Update: Brogues has made the exclusive fanzine available to 50 attendees a little bit less exclusive by putting it online here (content, by him, S. & I) and here (style, by him and J.).


Piebird said...

Still gutted I had to leave so early!!

Yet somehow, listening through to the latter bits on your recording, it felt spookily like I'd been there after all. Wonderful.

Love the review.

Chris said...

That was such a shame. Though it was quite good that, walking up the road, you started singing 'About You' at the same time as Stephen in the venue.

And thank you.

brogues said...

"the listener suspended between them, wanting to be nowhere else" - amen to that! Brilliant line, Chris. What a wonderful night and another beautiful review from La Terrasse.
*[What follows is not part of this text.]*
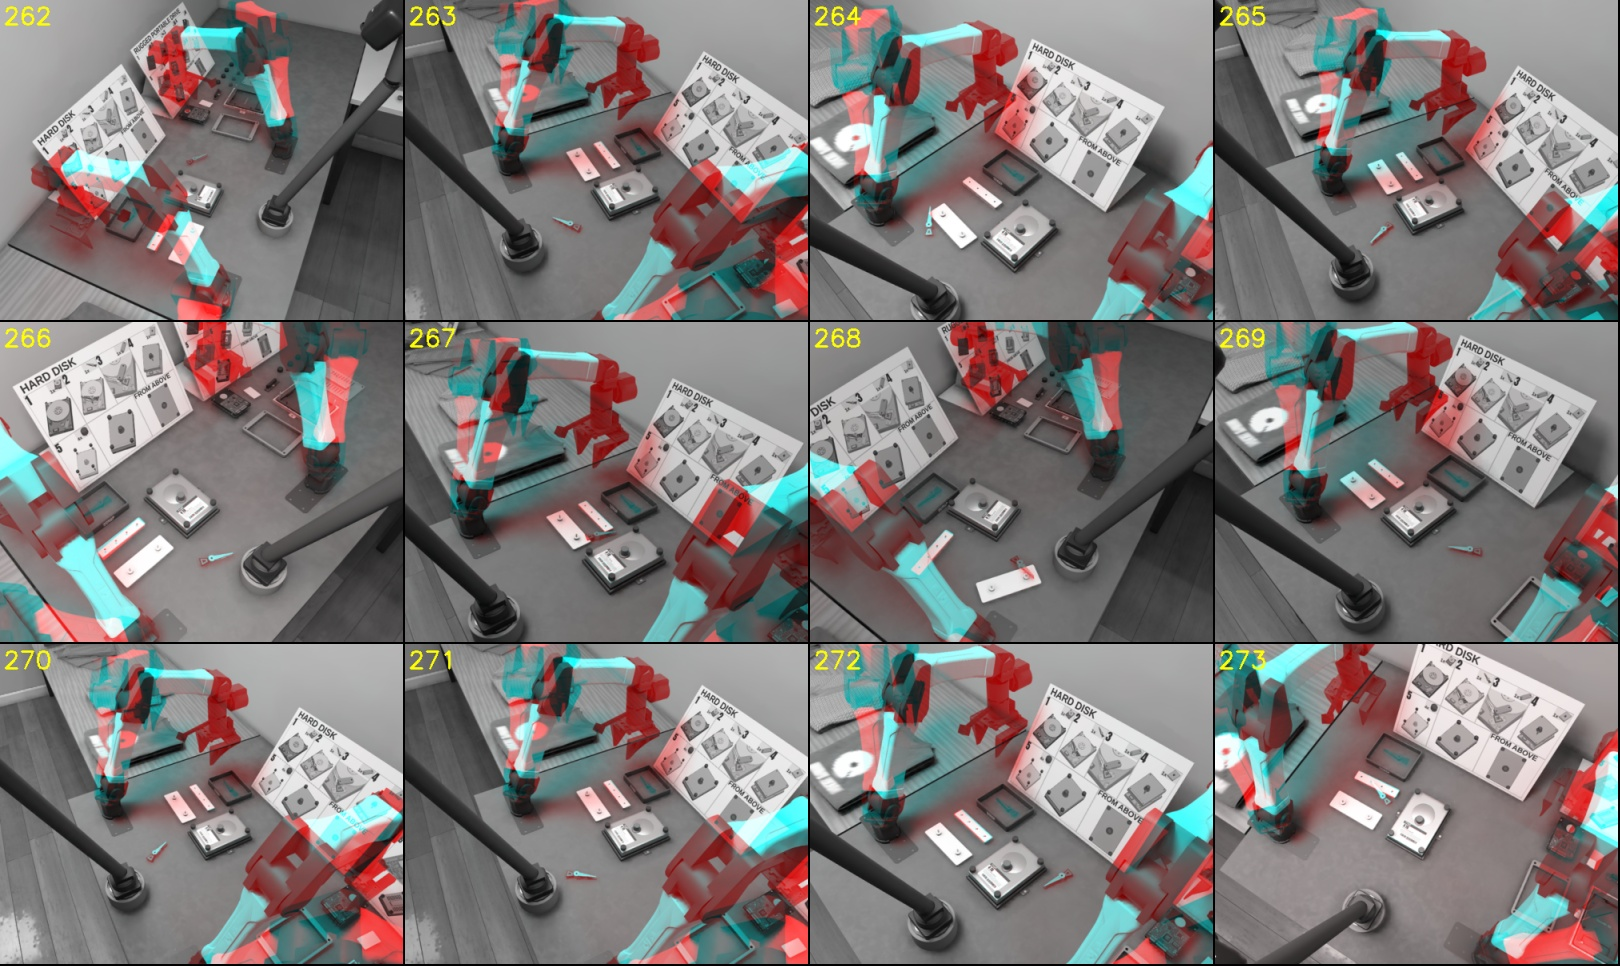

I'm amazed that I didn't spot Ewan MacGregor and Eva Green in the crowd. Did you? Word has it that they came along with The Last Great Wilderness/Hallam Foe director David Mackenzie. MacGregor bought a record and a Pastelism badge. Let's hope he wears it on Jonathan Ross or something!

brogues said...

Hope you don't mind me putting it up electronically. Folks were getting in touch looking for copies. I woulda made hundreds of the blighters if time and money had permitted cos those who contributed submitted such lovely stuff that deserved to be read.

Chris said...

Not at all, I'm delighted, thanks for asking us to contribute. S. had some second thoughts about her piece - that maybe it wasn't enough about The Pastels, and that it was 'too twee for words', I think she said.

Of course she is quite wrong, it is great and Pastels to the core.